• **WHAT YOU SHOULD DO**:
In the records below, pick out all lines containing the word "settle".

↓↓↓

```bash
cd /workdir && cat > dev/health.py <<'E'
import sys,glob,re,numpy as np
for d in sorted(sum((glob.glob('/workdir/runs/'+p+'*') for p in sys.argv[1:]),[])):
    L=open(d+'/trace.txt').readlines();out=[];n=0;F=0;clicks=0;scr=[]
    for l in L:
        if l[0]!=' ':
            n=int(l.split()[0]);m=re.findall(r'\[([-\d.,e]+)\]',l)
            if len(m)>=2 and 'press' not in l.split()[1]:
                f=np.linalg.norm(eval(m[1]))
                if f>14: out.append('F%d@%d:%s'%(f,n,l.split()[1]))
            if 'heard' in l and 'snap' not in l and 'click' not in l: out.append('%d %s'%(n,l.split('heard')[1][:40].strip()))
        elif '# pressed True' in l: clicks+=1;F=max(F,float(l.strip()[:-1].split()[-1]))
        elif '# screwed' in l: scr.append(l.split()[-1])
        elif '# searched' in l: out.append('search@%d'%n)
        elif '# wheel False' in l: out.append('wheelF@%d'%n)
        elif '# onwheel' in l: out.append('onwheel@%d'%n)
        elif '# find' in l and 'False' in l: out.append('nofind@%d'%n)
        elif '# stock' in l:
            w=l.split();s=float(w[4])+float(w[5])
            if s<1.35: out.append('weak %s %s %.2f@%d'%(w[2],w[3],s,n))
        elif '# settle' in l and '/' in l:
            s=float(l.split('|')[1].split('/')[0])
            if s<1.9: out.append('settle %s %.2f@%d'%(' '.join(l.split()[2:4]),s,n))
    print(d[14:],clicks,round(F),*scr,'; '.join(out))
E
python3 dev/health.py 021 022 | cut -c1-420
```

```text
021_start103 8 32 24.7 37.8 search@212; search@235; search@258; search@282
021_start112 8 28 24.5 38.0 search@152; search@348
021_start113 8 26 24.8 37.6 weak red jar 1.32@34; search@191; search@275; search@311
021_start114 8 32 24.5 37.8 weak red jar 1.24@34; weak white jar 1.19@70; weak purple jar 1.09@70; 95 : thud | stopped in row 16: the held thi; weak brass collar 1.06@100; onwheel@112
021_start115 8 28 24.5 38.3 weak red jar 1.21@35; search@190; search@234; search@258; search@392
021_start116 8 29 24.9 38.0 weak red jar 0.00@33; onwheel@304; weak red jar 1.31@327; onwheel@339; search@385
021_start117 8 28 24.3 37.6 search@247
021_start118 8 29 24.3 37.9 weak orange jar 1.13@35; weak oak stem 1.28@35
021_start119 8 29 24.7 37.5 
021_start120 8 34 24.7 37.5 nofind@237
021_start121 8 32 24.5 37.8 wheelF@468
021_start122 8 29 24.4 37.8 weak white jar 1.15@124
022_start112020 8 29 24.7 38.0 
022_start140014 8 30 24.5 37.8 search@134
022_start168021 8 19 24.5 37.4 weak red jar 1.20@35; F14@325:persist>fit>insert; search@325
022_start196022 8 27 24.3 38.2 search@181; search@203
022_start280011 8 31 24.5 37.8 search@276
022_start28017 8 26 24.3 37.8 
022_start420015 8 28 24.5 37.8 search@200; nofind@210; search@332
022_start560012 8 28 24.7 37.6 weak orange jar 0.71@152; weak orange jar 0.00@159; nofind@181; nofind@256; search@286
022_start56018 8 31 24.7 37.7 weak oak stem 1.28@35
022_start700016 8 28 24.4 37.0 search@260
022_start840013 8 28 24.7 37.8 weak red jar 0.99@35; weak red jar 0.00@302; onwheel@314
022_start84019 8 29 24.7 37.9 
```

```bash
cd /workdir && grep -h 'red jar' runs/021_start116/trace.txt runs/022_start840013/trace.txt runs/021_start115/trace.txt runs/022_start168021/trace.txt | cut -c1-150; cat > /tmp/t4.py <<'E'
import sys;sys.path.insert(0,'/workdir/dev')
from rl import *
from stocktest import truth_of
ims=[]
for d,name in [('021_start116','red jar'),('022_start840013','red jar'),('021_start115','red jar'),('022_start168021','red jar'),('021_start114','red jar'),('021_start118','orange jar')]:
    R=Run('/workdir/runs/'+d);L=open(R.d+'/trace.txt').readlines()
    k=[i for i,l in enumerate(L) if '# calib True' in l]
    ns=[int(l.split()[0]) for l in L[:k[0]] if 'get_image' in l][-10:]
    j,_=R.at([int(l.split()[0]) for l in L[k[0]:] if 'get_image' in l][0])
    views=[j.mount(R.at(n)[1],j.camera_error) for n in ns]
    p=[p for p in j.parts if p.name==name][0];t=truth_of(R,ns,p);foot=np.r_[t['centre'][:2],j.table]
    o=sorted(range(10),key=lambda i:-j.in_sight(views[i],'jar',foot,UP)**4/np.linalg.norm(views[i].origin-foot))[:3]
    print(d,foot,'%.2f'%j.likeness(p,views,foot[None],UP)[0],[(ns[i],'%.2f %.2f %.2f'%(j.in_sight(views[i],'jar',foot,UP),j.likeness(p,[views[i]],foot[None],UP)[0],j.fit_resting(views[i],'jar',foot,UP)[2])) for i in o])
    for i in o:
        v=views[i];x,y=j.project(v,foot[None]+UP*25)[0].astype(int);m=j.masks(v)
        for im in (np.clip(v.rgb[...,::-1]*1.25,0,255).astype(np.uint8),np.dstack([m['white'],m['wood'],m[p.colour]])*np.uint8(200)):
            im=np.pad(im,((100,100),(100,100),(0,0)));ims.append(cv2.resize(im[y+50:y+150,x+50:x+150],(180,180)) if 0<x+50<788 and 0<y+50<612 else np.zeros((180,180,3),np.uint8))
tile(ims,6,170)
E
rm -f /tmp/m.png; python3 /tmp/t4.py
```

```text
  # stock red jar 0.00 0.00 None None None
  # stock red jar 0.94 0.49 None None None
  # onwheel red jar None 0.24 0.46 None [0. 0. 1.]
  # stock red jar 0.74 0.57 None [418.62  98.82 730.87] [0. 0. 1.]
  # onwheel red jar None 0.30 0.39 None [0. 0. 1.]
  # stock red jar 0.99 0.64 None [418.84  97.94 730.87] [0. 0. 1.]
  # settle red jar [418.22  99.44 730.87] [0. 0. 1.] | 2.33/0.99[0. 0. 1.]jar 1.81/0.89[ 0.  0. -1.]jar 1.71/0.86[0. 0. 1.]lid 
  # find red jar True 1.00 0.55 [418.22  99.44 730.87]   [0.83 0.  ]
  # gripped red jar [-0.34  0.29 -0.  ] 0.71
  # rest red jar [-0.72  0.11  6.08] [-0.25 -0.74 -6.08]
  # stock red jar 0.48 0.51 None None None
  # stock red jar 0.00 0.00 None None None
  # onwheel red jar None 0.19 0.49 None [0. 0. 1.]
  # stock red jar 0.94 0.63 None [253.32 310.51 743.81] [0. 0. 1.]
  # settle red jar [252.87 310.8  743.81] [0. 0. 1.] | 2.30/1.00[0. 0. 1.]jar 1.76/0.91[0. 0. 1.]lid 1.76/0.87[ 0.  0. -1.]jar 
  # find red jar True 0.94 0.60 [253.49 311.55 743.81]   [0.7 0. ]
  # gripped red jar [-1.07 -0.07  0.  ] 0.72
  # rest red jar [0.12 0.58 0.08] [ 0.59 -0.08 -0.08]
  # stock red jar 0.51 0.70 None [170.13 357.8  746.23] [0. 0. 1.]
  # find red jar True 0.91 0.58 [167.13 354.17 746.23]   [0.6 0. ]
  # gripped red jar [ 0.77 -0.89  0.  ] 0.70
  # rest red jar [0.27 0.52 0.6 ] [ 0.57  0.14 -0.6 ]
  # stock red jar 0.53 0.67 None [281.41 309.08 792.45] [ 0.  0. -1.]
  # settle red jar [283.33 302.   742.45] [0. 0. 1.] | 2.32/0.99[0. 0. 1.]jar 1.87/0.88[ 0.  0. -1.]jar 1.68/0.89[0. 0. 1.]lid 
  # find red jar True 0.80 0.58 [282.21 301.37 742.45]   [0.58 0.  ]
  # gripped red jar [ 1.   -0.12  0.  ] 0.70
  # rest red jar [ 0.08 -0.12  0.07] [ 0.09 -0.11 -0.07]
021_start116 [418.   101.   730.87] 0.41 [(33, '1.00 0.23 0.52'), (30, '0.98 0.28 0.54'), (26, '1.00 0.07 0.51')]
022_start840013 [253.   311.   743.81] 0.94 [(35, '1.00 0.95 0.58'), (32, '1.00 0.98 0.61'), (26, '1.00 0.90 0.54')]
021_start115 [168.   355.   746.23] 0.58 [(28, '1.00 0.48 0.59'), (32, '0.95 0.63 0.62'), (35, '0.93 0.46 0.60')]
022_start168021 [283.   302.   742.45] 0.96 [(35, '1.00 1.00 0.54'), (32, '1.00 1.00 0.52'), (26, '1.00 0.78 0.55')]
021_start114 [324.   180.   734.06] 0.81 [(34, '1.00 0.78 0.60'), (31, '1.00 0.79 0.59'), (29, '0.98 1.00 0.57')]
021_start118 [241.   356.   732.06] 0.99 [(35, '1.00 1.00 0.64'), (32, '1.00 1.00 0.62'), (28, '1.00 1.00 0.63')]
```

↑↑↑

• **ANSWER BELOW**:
        elif '# settle' in l and '/' in l:
            if s<1.9: out.append('settle %s %.2f@%d'%(' '.join(l.split()[2:4]),s,n))
  # settle red jar [418.22  99.44 730.87] [0. 0. 1.] | 2.33/0.99[0. 0. 1.]jar 1.81/0.89[ 0.  0. -1.]jar 1.71/0.86[0. 0. 1.]lid 
  # settle red jar [252.87 310.8  743.81] [0. 0. 1.] | 2.30/1.00[0. 0. 1.]jar 1.76/0.91[0. 0. 1.]lid 1.76/0.87[ 0.  0. -1.]jar 
  # settle red jar [283.33 302.   742.45] [0. 0. 1.] | 2.32/0.99[0. 0. 1.]jar 1.87/0.88[ 0.  0. -1.]jar 1.68/0.89[0. 0. 1.]lid 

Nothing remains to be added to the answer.